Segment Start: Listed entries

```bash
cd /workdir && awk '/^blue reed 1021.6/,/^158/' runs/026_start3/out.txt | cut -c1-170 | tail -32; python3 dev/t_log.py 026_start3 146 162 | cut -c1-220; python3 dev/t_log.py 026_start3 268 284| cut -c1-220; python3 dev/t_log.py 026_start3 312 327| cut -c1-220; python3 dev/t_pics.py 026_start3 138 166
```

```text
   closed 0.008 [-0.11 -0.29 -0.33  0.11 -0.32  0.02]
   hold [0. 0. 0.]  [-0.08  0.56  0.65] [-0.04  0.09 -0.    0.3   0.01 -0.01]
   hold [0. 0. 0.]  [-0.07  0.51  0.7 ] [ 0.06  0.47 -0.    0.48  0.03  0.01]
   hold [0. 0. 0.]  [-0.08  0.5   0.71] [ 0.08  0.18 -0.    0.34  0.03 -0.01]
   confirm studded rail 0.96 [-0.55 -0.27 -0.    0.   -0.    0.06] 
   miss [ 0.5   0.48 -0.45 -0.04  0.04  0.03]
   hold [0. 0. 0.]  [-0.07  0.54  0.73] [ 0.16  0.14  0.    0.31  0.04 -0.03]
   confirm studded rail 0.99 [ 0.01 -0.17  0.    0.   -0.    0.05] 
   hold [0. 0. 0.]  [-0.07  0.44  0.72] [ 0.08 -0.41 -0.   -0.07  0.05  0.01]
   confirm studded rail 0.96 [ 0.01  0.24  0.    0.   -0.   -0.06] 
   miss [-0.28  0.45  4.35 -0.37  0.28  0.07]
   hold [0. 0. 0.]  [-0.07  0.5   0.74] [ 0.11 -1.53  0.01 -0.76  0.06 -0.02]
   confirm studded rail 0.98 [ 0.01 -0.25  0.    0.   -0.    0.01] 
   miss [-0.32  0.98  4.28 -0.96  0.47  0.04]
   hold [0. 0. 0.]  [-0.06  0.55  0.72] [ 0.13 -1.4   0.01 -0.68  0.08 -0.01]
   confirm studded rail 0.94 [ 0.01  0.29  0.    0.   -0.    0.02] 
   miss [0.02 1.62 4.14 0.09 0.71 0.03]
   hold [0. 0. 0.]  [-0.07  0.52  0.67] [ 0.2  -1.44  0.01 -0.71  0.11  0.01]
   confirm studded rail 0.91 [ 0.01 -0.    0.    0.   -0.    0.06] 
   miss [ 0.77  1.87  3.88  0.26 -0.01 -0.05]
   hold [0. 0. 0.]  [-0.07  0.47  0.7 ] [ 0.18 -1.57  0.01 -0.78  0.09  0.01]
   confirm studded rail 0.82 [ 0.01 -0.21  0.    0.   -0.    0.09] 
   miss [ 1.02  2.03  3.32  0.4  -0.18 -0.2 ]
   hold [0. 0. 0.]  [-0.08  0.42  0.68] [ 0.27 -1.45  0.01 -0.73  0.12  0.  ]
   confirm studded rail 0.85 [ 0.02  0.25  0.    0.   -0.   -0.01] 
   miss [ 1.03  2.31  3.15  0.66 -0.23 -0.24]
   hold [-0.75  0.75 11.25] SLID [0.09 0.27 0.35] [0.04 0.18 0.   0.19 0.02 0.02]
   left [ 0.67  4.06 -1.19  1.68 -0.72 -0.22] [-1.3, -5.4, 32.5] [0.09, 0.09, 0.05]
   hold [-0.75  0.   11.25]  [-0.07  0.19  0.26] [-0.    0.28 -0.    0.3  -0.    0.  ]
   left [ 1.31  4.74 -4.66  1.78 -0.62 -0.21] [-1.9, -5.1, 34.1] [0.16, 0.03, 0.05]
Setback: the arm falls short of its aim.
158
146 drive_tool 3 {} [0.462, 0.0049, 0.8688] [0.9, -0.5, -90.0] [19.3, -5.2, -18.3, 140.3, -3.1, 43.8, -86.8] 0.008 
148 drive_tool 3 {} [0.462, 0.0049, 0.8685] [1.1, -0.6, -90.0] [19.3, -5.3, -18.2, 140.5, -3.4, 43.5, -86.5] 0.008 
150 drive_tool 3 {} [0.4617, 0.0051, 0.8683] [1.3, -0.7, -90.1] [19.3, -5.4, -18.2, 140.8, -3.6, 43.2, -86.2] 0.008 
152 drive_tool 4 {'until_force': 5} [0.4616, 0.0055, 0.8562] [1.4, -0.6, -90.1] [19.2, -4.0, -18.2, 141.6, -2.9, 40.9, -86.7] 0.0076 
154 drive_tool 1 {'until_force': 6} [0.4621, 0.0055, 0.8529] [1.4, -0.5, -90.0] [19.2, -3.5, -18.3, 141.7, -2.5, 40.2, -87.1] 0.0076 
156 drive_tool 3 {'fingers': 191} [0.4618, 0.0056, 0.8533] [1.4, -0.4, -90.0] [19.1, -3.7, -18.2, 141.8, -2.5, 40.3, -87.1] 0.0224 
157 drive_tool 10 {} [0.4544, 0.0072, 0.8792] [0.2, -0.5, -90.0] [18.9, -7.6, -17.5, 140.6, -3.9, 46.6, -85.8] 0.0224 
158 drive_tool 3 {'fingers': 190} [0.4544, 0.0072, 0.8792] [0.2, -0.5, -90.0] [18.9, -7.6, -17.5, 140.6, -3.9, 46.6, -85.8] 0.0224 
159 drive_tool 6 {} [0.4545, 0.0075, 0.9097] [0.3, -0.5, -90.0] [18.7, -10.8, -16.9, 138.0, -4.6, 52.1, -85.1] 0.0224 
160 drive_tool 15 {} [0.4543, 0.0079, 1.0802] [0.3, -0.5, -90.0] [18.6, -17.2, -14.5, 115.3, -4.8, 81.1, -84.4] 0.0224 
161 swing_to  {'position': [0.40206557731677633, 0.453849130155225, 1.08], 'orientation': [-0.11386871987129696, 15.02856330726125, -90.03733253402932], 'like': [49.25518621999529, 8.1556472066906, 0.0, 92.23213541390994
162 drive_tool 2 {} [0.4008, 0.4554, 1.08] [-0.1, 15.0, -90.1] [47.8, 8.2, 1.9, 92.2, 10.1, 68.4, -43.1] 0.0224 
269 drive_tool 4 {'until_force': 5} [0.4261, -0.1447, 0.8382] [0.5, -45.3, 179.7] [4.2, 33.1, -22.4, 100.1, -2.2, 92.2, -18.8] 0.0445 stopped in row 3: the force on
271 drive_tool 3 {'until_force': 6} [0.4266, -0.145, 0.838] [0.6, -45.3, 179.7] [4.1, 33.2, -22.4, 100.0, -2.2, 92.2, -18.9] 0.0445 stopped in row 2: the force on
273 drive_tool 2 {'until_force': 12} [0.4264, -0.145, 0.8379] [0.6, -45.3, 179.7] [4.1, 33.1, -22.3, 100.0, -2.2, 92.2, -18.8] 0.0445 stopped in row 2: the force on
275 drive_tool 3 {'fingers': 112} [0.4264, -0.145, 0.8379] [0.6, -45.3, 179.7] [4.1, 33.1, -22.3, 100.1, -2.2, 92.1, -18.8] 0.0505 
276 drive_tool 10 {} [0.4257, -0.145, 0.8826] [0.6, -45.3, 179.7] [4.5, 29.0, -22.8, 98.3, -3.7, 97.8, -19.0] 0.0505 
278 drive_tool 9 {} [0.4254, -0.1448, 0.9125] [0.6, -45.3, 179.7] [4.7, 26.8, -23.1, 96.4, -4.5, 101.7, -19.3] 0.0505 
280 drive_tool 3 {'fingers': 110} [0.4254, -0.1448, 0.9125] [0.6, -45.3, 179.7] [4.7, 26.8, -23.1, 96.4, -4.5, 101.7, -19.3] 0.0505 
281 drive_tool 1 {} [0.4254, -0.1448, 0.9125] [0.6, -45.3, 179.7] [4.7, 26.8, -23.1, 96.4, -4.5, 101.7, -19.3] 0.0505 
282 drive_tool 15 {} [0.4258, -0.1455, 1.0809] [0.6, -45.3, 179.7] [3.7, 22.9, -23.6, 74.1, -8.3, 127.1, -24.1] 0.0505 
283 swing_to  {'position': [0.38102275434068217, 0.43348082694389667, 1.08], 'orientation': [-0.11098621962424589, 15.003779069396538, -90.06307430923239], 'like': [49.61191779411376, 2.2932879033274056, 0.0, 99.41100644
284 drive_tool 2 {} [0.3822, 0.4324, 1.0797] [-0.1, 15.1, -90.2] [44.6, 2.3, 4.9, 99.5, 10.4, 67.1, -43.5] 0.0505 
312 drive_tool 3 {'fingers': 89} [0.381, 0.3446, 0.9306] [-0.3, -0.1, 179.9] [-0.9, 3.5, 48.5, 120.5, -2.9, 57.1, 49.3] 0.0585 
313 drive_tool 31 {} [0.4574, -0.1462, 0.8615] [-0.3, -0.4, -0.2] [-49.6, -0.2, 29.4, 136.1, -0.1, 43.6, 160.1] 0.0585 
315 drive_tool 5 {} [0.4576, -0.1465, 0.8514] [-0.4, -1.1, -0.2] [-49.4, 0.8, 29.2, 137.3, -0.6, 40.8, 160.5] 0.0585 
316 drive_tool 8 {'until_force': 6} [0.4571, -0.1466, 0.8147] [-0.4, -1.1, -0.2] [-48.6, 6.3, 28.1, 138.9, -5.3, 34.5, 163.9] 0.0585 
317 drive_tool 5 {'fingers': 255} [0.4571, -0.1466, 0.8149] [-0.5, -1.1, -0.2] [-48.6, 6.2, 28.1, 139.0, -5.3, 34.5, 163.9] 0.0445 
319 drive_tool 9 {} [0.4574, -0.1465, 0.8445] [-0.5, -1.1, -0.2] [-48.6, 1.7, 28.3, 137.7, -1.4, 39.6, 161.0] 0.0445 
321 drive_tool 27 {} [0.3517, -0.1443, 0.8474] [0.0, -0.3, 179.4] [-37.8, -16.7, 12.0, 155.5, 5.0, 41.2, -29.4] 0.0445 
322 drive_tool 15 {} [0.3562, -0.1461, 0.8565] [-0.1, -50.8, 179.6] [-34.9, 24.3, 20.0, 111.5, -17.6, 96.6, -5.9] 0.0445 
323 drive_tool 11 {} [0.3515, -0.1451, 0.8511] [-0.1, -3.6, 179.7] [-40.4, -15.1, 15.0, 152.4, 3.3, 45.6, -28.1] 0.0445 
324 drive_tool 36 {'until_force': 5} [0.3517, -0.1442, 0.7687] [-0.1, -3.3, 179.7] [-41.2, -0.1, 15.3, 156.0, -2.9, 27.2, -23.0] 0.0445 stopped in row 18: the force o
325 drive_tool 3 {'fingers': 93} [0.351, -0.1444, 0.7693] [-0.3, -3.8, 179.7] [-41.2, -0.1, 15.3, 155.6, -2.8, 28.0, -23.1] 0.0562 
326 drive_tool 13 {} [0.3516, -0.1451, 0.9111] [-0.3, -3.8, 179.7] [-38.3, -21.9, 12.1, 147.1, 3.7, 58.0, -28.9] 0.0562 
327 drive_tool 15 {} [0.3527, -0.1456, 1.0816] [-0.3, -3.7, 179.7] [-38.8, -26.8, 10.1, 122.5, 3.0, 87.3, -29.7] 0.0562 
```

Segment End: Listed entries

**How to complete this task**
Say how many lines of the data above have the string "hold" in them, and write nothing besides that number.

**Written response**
12